Nigeria and ILO’s unemployment prediction

One of the scariest predictions this year has come from the International Labour Organisation (ILO). The organisation has projected that the global unemployment rate would rise in 2016 and 2017. It also predicted that despite falling unemployment in some developed economies, new analysis shows the global job crisis will exacerbate in emerging economies including Nigeria.
According to the ILO estimate, global unemployment in 2015 stood at 197.1 and likely to rise to 199.4 in 2016, even as it noted that significant slowdown in emerging economies coupled with increasing decline in commodity prices is having a dramatic effect on the world of work. We are equally alarmed at this prediction and call for concerted actions by the authorities to tame the unemployment monster in the country to avert any future crisis.
There is no doubt that the level of unemployment in Nigeria is astronomical, especially among the youth population which some estimates put at more than 65 percent. Overall, the National Bureau of Statistics (NBS) put the economically active population or working age, comprising persons within the age range of 15 to 64, at 103.million of the 170 million populations.
Several factors are being blamed for the prevalence of unemployment in Nigeria. This includes the high population growth rate of 3.5 percent per annum, policy inconsistency and corruption. In addition, deficient school curricula and poor teacher training have contributed to the failure of educational institutions to equip students with the appropriate skills to make them employable.
In addition to these supply factors, there are insufficient and vibrant industries to absorb competent graduates, a development caused in part by an infrastructural deficit and debilitating structural adjustment programme (SAP) implemented in the 1980s, leading to the closure of many industries and from which the country is yet to fully recover.

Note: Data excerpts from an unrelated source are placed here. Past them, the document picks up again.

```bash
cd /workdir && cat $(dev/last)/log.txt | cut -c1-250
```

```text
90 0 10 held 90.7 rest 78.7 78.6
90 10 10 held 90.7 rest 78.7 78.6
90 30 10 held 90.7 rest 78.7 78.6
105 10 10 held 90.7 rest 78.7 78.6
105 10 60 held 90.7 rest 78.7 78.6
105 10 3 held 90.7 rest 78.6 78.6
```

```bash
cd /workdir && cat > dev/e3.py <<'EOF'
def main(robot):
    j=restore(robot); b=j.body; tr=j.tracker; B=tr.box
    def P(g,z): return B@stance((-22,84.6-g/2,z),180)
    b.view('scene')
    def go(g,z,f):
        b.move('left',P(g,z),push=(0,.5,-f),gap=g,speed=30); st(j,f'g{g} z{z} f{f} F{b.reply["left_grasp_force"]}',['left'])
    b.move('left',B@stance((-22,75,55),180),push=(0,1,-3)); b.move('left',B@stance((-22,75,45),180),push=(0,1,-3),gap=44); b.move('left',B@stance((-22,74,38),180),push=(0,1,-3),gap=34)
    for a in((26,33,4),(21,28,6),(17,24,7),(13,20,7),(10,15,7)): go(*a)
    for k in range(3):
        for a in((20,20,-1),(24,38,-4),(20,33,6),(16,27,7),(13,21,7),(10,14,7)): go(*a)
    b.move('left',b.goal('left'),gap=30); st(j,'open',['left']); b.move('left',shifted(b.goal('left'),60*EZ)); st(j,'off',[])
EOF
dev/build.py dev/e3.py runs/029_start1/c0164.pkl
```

Recently, public policy has encouraged the youth to undertake entrepreneurship, which can make them create employment for themselves and become employers of labour. However, in the end, the industrial sector must also expand to create opportunities for them. For this to happen, industrial expansion must be based on available local resources in agriculture and solid mineral exploitation as well as value chain activities in these two sectors. The development of infrastructure, particularly electricity, will provide the necessary boost to any meaningful approach towards expanding industrial production space and creating employment for millions of job seekers.
It bears repeating that Nigeria needs to do something urgent on the satanic level of unemployment, particularly for those with lower or no skills, as well as those in the high level skills. A population of 170 million has a potential to add to the Gross Domestic Product(GDP), if the highly skilled products of the education sector are employed.
It is generally recognised that a vibrant population that is not productively engaged may be tempted to divert its energy towards criminal and other unsociable activities to the detriment of the society. The reserved army of the unemployed in the economy is too large. It remains a time bomb, and it is in our collective interest not to allow it to explode.